Completion of Isiolo export abattoir on course, official says

The Isiolo abattoir whose construction started in 2007 is now almost complete.

Photo credit: Waweru Wairimu | Nation Media Group

The building of an export-oriented abattoir is on course, Isiolo Agriculture Executive Lawrence Mwongela has said.

Locals recently lamented the delayed completion of the facility that will process 474,000 animals annually, offering a favourable and reliable market for livestock products while also creating jobs for youths.

Dr Mwongela said redesigning work by a contractor from South Africa were underway to ensure the abattoir meets the required international standards before handing over to a private investor.

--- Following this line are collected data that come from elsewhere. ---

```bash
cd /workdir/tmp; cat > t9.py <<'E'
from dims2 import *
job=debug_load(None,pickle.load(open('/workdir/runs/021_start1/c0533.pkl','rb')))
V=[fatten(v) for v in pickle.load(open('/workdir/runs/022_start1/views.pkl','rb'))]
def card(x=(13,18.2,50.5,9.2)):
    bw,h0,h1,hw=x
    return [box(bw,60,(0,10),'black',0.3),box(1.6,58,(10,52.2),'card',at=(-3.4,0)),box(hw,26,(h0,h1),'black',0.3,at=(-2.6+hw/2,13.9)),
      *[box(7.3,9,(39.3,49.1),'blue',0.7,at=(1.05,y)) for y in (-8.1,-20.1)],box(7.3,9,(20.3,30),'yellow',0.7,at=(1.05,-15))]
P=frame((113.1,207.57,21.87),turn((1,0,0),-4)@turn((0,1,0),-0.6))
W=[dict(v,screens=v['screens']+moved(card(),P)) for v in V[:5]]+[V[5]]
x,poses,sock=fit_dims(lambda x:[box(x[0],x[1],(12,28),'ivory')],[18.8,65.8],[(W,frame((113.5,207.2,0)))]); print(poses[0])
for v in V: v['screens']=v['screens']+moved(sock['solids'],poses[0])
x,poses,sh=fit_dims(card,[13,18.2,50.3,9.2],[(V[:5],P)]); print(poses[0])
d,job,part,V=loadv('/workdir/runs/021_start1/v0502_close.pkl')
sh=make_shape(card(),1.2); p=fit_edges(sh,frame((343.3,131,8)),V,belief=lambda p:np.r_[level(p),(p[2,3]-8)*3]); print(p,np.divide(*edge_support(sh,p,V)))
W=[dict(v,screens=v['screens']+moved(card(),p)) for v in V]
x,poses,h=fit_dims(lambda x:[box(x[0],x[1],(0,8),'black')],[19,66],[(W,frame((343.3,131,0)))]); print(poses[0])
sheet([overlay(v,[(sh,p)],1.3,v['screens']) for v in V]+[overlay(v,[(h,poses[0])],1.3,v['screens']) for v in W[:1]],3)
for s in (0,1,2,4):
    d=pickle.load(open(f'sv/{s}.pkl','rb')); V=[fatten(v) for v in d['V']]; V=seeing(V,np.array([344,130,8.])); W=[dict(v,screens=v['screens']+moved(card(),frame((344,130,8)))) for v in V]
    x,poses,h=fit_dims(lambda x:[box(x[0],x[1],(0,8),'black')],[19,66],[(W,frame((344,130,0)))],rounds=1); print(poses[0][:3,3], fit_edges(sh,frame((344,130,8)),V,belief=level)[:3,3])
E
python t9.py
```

At least Sh1 billion has been pumped into the project that is set to join other abattoirs exporting meat to countries in the Middle East.

It will breathe life into Isiolo International Airport, which has struggled to pick up more than three years after it was commissioned by President Uhuru Kenyatta.

The slaughterhouse, whose construction started 14 years ago under the Vision 2030 programme, was in 2020 picked for the World Bank’s Sh800 million funding meant to equip and upgrade it to international standards.

During last week’s visit by a delegation from the Vision 2030 Delivery Secretariat, Dr Mwongela said expression-of-interest applications from investors had been closed and shortlisting would start.

“Redesigning is underway while we look for a private investor with vast experience and the capability of running the abattoir,” he said, assuring the public that the process will be expedited so that residents can start reaping benefits from the facility.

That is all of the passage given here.